We made the bomb because we felt ‘weak’ in the face of India. Peace, we thought would come from a mutually balanced threat called deterrence. But events show that since we became ‘nuclear’ in 1998, we have become more insecure. Our relations with India have deteriorated. Also, the world is more scared of our bomb than India’s.

What is odd is that we, too, are scared of our bomb. We think America and India, in tandem with shadowy Israel, will try and ‘take it out’. India, against whom we made it, is less scared of it than the world. The world thinks that al Qaeda and its minions, the Taliban, will get hold of it.

An excellent brave book titled Nuclear Pakistan: Strategic Dimensions, Edited by Zulfiqar Khan (OUP 2011) showcases our expert understanding of the bomb and the implications of having it. Editor Zulfiqar Khan says: “India being the strongest country in the region would naturally look forward to maximise its share in the world affairs, which as a result would increase the weaker state — Pakistan’s insecurity and vulnerability against India” (p 29).

The confession that Pakistan as the weak state will become weaker after India gets international stature doesn’t focus on the many non-nuclear countervailing options available to the so-called weak states. Instead, my favourite scholar Zafar Iqbal Cheema warns: “The minimum credible deterrence posture needs to be re-examined against organisational flaws, ideational incongruities, escalatory pressures, instability syndrome, risks of being technologically outpaced and the adversary’s strategic responses: all of which may unilaterally or cumulatively impinge upon its future functioning, adequacy and credibility” (p 76). He is actually saying: give up!

How do weak states survive? You can answer this question effectively if rivalry is not the irreducible option. The Cold War nuclear confrontation led to the breakup of the Soviet Union. The rivalry was mutually exclusive despite rational governments on both sides. Soviet economic collapse ensured collapse of confrontation. Will that happen in South Asia too?

When an IG police explains terrorist attacks in Lahore as work of the CIA, Mossad and RAW, he is touching base with the following observation: “India’s strategic partnership with the United States has a definite impact on Pakistan’s posture of minimum credible deterrence. What began as minimum credible a decade ago may not be credible tomorrow” (p 78).

Since the bomb is de facto in the domain of the army, ‘slavery’ can be removed by preventing the elected government from embracing such ‘enslaving’ instruments as the Kerry-Lugar-Berman aid legislation. But we are unsafe not only by being slaves: “India, Israel and the US have strategic partnerships under the framework of which they might undertake combined pre-emptive operations. [There are no security plans] against military operations that might originate from the south-western side” (p 78).

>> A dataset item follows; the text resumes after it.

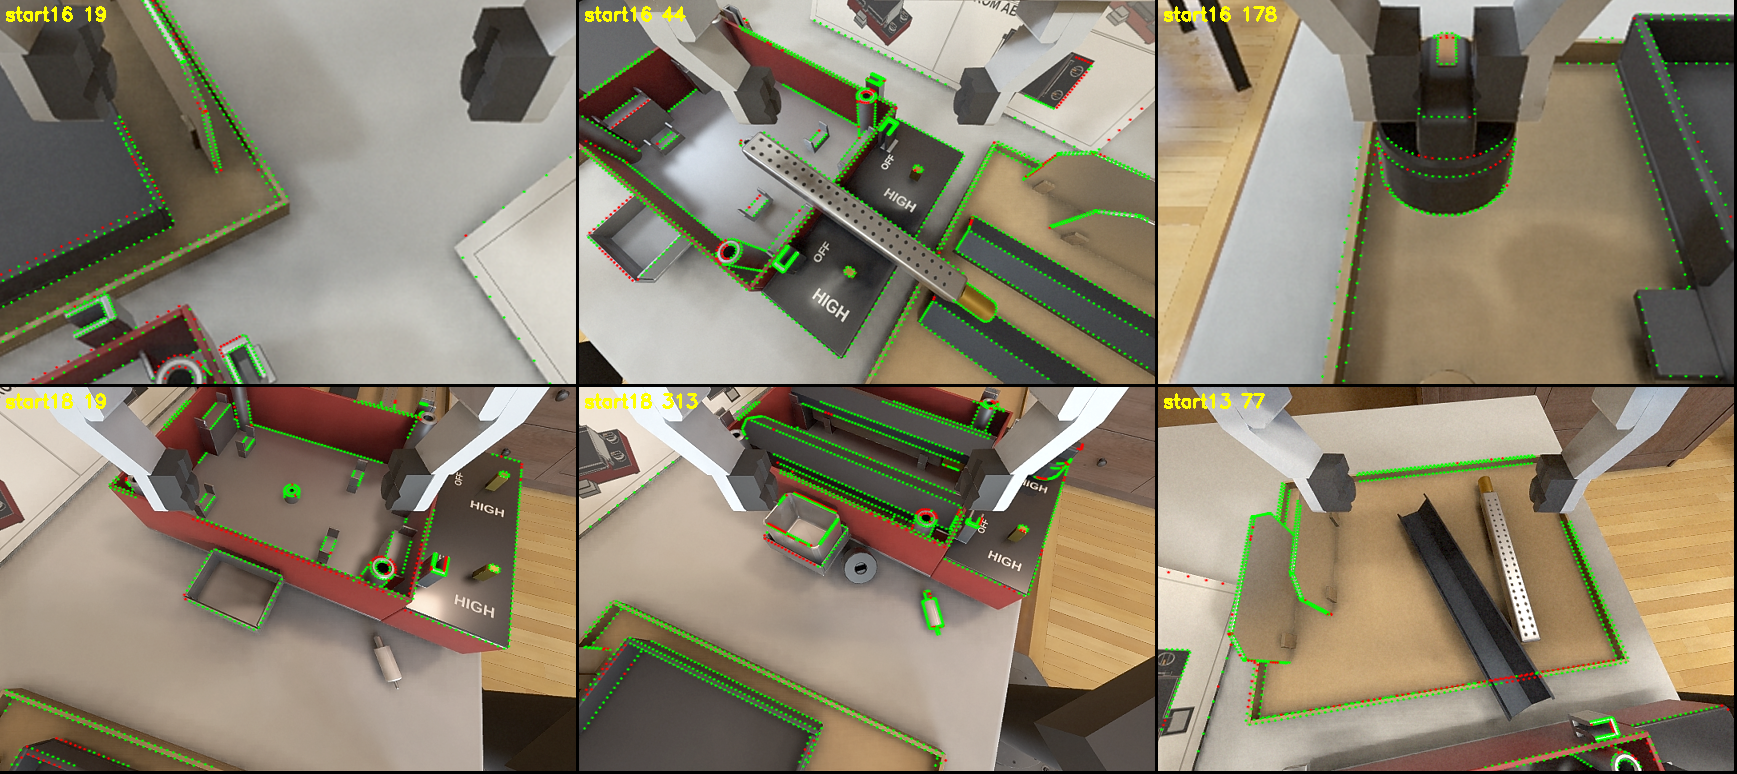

Zafar Nawaz Jaspal warns: “The Indian ballistic missile defence system that is sized and structured to negate the Pakistani nuclear deterrence would shrink not only the zone of cooperation between the belligerent neighbours, but also trigger the dangerous arms race between them” (p 112). Can we understand the threat from Jamaatud Dawa against the MFN status to India in the light of this predicted breakdown of cooperation?

Is our bomb Islamic or is it a Kashmir Bomb? A very perceptive Shaheen Akhtar writes: “The recurrent crises in the wake of the India-Pakistan nuclear tests show that there is a deep linkage between the Kashmir conflict and deterrence stability between India and Pakistan” (p 151).

Muhammad Khursheed Khan anticipates the coming reductio ad absurdum of our bomb by saying: “The NPT is at a crossroads: failing to address current challenges could catalyse contagious acceleration of reliance on nuclear threats and acquisitions of nuclear capabilities among states and non-state actors alike, dramatically increasing the risk of its use” (p 257).

The concept of the ‘weak state’ comes to the fore in the book. It is obvious that a weak state-with-a-bomb still remains weak in the conflictual paradigm. How does a weak state become weak? The answers are many, including flaws of the political system, including an ideological state that flounders on the way to becoming totalitarian.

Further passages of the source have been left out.